John Paul Lederach’s Preparing for Peace, presents a case for considering how we approach conflict resolution training across cultures. His approach in this book is to draw the reader into considering the objectives and mechanics used to achieving the goals we set forth for training and to also to be open minded in our consideration of conflict; peoples’ cultural resources; and conflict transformation. This is not a “how-to” book on training, but one that encourages leaving the imagination open to endless methodologies of training approaches.
Lederach’s main points are as follows. The first deals with the values and goals we hold as peacemakers. The goals are empowerment and social change, so he values a framework that speaks to this end. The peacemaker must understand and integrate those processes that are culturally appropriate for the training goals to be met. He argues that training processes are not universal and do not apply across the cultural board. What would work in North America would not work in Latin America or Somalia and must be considered not only when crossing ethnic and cultural lines, but also class lines as well.

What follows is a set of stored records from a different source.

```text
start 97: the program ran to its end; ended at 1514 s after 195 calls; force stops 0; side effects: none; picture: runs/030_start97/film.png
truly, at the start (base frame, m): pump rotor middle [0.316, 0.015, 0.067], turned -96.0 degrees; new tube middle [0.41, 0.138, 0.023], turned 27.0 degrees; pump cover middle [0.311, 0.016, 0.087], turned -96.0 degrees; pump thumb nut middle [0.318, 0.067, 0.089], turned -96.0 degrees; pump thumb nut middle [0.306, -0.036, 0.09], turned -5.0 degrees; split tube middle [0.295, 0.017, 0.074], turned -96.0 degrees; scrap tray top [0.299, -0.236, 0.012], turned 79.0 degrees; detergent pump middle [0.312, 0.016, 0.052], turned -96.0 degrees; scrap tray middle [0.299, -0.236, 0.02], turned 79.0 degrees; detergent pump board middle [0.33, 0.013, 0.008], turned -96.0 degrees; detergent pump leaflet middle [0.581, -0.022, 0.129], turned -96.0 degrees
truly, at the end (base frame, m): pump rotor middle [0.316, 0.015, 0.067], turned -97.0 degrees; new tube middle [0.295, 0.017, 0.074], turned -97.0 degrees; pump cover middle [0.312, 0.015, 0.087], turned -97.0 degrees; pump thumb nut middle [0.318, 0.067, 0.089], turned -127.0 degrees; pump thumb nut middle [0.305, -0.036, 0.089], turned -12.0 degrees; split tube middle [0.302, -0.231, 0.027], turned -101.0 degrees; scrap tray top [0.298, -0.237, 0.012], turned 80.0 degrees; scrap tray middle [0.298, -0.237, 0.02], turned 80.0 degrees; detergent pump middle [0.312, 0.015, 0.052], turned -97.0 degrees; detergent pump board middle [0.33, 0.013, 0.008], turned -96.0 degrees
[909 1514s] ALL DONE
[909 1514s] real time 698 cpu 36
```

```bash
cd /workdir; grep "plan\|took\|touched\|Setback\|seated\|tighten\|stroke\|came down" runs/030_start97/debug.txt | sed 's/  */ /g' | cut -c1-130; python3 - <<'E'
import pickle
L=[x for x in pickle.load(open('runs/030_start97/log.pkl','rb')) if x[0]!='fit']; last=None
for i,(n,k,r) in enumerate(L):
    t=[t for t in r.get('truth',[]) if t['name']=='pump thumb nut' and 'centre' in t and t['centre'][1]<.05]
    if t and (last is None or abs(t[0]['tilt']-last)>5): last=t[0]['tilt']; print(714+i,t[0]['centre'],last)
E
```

The second point underscores the relationship between the trainer and the participant. Lederach describes a prescriptive approach to training in which the expertise of the trainer is passed on to the trainee as the correct way, or the elicitive approach in which the trainer acts more like a facilitator who assists the participants to find and create methods of conflict resolution that are based in their own cultural knowledge. Lederach argues that the trainer can employ both techniques of training by choosing elements from each after determining what is appropriate for the group in training.
Third, Lederach believes that culture is based in social knowledge and cannot be “mastered and overcome through technical recipes” (p.120). Culture is a resource for designing models and approaches to conflict resolution. The way to handle conflict lies in the roots of social knowledge and the understandings derived from social knowledge that are implicit and allow people to become explicit in developing strategies and methods of conflict resolution. Lederach believes that when people deal in their own social knowledge about conflict resolution they become creative and through that, empowered with the knowledge that they can do it their way.
Lederach presents the two models of training in their pure forms and then explains that he draws from both for practical purposes. There is value in the expertise that the trainer can bring to the group, but not at the expense of the local cultural resources. Transferring training expertise as an explicit tool is only one among many vehicles that may be used in training groups for peace making.
Another point Lederach makes is that any models used in training should be scrutinized for the “cultural assumptions ” (p. 121) within. Participants should be told that the model is applied to a particular cultural setting and may or may not work in their context. Participants should be able to discuss and critique the model and reject it if it does not apply to their culture and setting, and explore their own cultural knowledge and heritage for the conflict resolution models appropriate in their setting.
Lederach, John Paul. (1995) Preparing for Peace. Syracuse, New York: Syracuse University Press.